Gail Rothschild is intimately familiar with the effects of time and decay on art. After graduating from Yale with a BA (cum laude), she embarked on a peripatetic career creating site-specific sculptural installations for colleges and museums. From Jeffrey Lord Amherst and Biological Warfare at the University of Massachusetts to Margaret Bourke White’s clandestine steel mill photographs for Cleveland, each one addressed an under-recognized aspect of local history. A few public sculptures such as Muted Belles for the University of Memphis were permanent, while her finalist design for a Boston Women’s Monument remains un-built. Most of these commissions for institutions such as the Bronx Museum, The Hudson River Museum, The DeCordova Museum, MOMA PS1 and the Socrates Sculpture Park were impermanent, or even destroyed by the artist at the end of installation, simply due to the cost of transporting and storing their elements.

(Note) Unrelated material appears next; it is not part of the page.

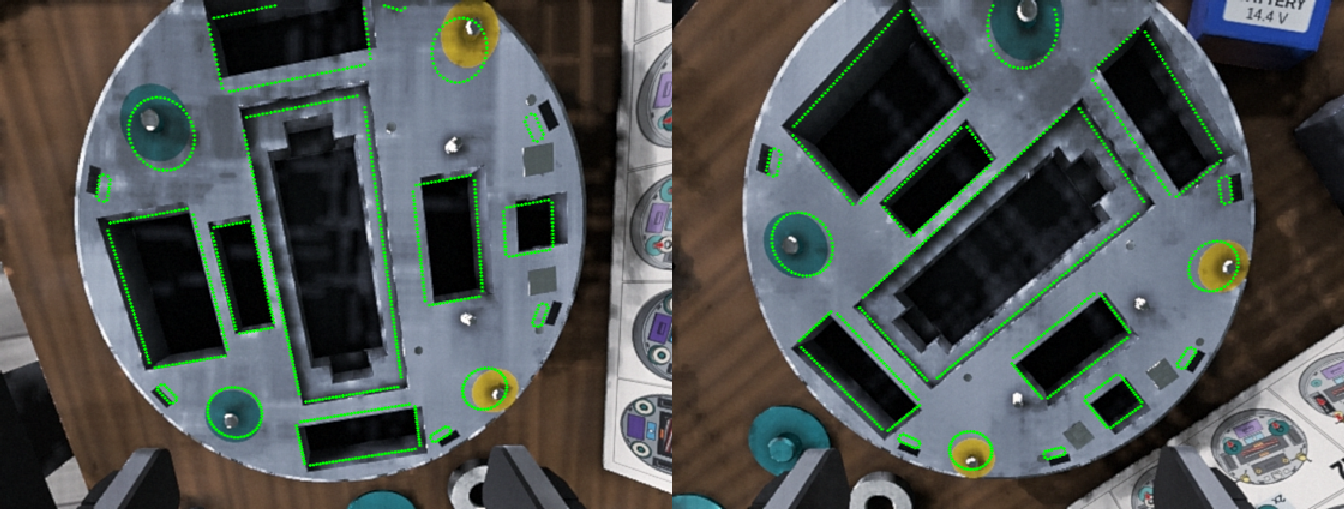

Considering her role in the construction and destruction of her own work, and her interest in the ancient world led Rothschild to the Odyssey and Penelope’s cycle of weaving and un-weaving. By utilizing archaic textiles as the subjects of herPortrait of Ancient Linenseries, Rothschild alludes to her affinity with Penelope's struggle. These concisely rendered paintings illustrate the defabrication of textiles, capitalizing on an inescapable paradox – what is interwoven will ultimately unravel, and that which grows will inevitably decay. Employing her technical prowess, Rothschild harnesses painting methods rooted in the tradition of the Old Masters. She realizes her source material, actual pieces of linen discovered on archeological digs, as worthy subjects in their own rights, articulating the simultaneous strength and fragility of linen cloth. Rothschild charts the craftsmanship and skill associated with the making of each woven artifact, while simultaneously noting the un-making of each surviving fabric piece in the face of time. The resultingPortraits of Ancient Linenare held in numerous private collections as well as public collections such as the Mattatuck Museum, drawing the attention of antiquities scholars as well as textile curators and conservators.
For more information, please see: gailrothschild.com, and on Instagram @gailhelenrothschild.
First, and most importantly, how are you doing? How are you navigating the highs and lows?
It all keeps changing. I’m re-reading how I first answered this question back in April and it seems far away. After nine roller-coaster months, I’m feeling cautiously optimistic about the future. At some point, I have to turn off NPR and survey the area I painted yesterday. It needs another transparent glaze of Phthalo Blue over that layered area of plain-weave brushstrokes, Payne’s Gray and Alizarin Crimson shadows where these warp threads are simultaneously unweaving and unraveling. Battling a chronic auto-immune disease in the midst of a pandemic seems like a bad joke. I am blessed to have this leafy retreat. Friends and family help enormously and I’m trying to learn to ask them for help. Yesterday, while trying a new problem on our little climbing wall, I banged my knee and fell flat onto the crash pad. My border terrier, Rennie, raced to me and began licking the hurt. Ups and downs and get-back-ups again.
It’s my experience that most artists engage with some level of self-isolation in their day to day art practice. Has this been your experience? And if so, have you found these innate rhythms to be helpful during this larger, world-wide experience of isolation.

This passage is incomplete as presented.